It was 10am and the newly promoted lieutenant was already sweating under his plastic face shield and black flak jacket.
A few days before, the 28-year-old, who goes by the name of Catire, had watched a national guardsman get his arm broken at a protest.
A week earlier, a friend collapsed several paces from him on the riot line, shot through the groin.
Catire pulled up his visor and chain-smoked by his motorcycle, hoping the day would pass quickly.
Several kilometers away on the other side of the city, tens of thousands of Venezuelans in white shirts and homemade gas masks gathered to march toward Catire and his unit, part of a bloody protest movement that has seen dozens of deaths in more than two months of turmoil.
Catire’s family suffers along with protesters who skip meals while watching their money become worthless. The lieutenant is unsure whether to blame the government or the opposition for the crisis. What he and other soldiers decide in the coming months could decide the country’s fate.
Venezuelan President Nicolas Maduro has greatly expanded the military’s authority and is leaning on the armed forces as his own grip on power weakens.
The military has helped hold up the socialist administration for more than a decade, but never before was it the government’s main crutch, and despite the outward loyalty of top officers, cracks are beginning to appear.

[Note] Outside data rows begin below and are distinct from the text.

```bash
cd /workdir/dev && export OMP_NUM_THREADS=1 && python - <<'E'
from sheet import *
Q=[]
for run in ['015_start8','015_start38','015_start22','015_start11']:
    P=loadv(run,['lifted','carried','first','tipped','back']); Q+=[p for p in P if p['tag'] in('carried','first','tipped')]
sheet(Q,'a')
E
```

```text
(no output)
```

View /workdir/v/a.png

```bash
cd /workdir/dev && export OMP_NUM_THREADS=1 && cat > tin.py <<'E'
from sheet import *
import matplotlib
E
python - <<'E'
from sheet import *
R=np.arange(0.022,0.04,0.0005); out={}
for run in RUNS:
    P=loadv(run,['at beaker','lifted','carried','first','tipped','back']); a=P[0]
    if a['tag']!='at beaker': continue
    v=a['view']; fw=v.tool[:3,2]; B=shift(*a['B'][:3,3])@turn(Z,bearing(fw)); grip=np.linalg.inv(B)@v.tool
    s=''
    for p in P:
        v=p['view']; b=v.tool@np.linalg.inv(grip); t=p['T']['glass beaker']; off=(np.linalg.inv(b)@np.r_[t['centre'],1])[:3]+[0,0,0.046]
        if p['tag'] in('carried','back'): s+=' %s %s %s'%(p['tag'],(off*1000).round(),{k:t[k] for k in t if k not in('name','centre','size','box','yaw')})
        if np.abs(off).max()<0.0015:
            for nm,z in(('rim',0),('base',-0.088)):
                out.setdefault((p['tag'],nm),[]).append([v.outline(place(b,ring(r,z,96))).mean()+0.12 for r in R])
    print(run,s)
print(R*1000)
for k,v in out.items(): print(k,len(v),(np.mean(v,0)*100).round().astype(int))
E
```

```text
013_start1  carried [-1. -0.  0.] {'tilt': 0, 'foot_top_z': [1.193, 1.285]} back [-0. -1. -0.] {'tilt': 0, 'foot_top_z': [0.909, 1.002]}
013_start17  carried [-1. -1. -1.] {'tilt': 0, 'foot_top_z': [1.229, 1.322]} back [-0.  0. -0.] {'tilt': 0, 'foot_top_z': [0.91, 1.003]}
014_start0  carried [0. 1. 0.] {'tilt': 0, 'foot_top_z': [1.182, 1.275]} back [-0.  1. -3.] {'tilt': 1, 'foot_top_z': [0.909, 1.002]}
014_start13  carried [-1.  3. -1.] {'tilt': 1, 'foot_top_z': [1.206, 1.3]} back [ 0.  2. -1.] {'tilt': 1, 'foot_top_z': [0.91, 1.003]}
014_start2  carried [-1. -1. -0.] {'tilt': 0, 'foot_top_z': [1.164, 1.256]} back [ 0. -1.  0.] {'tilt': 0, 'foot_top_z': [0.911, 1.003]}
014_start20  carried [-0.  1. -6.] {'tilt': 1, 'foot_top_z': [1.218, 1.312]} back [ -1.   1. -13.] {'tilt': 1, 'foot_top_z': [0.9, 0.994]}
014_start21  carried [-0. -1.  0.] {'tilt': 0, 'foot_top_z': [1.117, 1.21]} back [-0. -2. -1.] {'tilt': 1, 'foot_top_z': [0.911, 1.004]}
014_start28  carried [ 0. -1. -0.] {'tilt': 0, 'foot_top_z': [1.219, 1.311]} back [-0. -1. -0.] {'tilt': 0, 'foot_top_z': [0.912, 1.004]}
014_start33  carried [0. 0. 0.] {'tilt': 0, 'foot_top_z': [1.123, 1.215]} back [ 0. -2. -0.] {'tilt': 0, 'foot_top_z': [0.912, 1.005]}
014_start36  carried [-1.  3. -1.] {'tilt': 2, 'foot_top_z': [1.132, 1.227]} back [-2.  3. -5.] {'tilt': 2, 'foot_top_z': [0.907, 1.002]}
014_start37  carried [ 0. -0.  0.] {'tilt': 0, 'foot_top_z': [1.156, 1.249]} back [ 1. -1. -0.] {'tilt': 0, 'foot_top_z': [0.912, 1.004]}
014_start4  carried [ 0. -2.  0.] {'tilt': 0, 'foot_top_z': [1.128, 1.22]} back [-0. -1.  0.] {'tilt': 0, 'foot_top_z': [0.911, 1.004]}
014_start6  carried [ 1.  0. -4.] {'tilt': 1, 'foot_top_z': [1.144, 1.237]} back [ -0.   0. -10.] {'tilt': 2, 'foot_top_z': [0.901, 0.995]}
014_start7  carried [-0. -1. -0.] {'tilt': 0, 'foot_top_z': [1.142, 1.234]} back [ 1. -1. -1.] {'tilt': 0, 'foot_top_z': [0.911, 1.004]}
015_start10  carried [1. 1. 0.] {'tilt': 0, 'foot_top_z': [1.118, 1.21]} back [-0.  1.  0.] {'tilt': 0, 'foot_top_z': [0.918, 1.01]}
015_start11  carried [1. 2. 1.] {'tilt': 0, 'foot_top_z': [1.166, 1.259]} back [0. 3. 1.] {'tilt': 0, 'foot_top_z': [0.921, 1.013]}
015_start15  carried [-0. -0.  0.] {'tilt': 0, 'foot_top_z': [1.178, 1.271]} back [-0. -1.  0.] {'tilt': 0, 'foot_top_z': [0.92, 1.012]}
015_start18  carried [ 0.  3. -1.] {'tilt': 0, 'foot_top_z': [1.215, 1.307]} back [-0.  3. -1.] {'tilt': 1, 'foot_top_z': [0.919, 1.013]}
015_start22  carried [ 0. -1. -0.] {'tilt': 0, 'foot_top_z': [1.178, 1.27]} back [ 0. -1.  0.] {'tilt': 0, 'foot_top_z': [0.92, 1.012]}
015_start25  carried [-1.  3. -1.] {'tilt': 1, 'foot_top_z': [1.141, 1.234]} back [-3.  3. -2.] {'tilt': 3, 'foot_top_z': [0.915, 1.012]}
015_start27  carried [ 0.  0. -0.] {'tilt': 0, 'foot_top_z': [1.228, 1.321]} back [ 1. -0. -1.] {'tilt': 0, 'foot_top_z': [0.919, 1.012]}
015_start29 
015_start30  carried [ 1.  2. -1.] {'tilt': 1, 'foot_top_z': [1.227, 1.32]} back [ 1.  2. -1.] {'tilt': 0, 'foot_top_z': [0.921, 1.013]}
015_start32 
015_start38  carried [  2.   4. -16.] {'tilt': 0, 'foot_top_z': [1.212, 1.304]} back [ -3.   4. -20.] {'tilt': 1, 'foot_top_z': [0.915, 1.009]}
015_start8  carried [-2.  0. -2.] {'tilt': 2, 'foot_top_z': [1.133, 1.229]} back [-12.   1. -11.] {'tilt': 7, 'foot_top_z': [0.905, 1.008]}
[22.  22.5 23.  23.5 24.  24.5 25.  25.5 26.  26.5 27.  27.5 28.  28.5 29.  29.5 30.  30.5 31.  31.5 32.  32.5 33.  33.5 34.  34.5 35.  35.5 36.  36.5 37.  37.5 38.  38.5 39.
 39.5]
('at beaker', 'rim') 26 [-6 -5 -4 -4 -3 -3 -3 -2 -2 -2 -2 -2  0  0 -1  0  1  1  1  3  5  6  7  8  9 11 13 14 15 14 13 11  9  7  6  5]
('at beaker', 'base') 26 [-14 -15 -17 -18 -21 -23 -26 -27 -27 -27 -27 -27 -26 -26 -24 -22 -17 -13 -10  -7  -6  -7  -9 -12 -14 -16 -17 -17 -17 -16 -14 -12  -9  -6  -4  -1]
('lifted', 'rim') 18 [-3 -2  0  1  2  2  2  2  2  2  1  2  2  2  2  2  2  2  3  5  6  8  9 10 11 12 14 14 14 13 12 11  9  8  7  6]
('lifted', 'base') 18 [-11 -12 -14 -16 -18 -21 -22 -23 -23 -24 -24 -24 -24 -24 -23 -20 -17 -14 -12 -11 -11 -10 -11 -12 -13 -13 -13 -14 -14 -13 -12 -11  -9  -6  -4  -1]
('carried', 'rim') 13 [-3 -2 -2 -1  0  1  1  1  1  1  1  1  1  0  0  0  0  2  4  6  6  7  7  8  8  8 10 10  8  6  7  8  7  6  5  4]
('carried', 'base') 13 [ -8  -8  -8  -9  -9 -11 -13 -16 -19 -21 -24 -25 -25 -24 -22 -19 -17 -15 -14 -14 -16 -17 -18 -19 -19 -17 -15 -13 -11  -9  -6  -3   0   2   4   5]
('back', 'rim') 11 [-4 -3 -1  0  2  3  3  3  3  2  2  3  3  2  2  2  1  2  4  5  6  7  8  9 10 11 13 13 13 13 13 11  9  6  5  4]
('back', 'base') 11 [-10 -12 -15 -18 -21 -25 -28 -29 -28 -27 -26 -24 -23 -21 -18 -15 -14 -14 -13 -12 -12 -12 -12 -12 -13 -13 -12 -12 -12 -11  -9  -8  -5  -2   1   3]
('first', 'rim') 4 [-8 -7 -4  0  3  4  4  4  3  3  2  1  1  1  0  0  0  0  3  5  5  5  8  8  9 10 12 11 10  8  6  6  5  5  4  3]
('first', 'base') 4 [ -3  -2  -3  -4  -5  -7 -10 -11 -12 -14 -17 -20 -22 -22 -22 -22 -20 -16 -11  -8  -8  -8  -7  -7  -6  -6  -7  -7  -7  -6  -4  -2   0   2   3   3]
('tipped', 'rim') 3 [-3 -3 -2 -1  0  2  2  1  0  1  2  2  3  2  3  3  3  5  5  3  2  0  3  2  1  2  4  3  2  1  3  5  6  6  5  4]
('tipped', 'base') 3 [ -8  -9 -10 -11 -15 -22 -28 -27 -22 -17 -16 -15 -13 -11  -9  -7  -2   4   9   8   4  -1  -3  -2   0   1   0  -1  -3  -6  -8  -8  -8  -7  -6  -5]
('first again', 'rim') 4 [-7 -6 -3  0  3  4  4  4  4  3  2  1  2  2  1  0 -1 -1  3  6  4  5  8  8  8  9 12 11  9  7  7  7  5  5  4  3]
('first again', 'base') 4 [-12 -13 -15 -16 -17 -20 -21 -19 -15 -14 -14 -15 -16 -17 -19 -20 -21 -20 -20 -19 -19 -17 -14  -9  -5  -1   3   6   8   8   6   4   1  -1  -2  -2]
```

In April, three lieutenants publicly rejected the Venezuelan president as commander-in-chief and sought asylum in Colombia.
Another lieutenant in a restive western state cut up his official military ID card as supporters cheered.
“Soldiers must not turn their arms on the people,” he said.
Days later, he was in military prison.
“The country is unhappy with the situation right now and the armed forces are no exception. The military has traditionally been on the right side of history here. If they turn, it’s all over for Maduro,” said Cliver Alcala, a retired Venezuelan general who participated in an unsuccessful 1992 coup attempt led by a then-unknown junior officer named Hugo Chavez.
These days, Alcala is a vocal opponent of the socialist government installed by Chavez after he won election to the Venezuelan presidency in 1998.
Despite counterintelligence and close surveillance in the barracks, Maduro is unlikely to know an uprising is brewing until it is already upon him, Alcala said.
Any actual coup would cause an international crisis across a hemisphere profoundly scarred by the bloody military takeovers that marked much of the past century.
However, most opposition figures are hoping for much more passive support: for soldiers to hold back from attacks on protesters.
More than a dozen military officers were arrested during the first two weeks of the protests and thrown into a military prison on suspicion of rebellion, according to military documents provided to reporters by a third party.
The government has pampered the armed forces as much as an economy in shambles will allow.
Before Catire put on his green fatigues, knee-high boots and black body armor, he sat down to a breakfast of two corn cakes, beans, eggs and coffee with milk — more than many Venezuelans eat in a day.
By noon, he and other soldiers were turning back the crowd with tear gas and water cannons.
Toward the day’s end, a group of women approached Catire’s post and shouted: “Lay down your arms and join us.”
Some stripped naked and threw their clothes over the 3.6m barricade the soldiers had set up.
However, the young men stayed immobile and silent.
“Take down this wall,” the women said.
After a few more hours, both sides went home to cool down and prepare to repeat the whole process the next morning.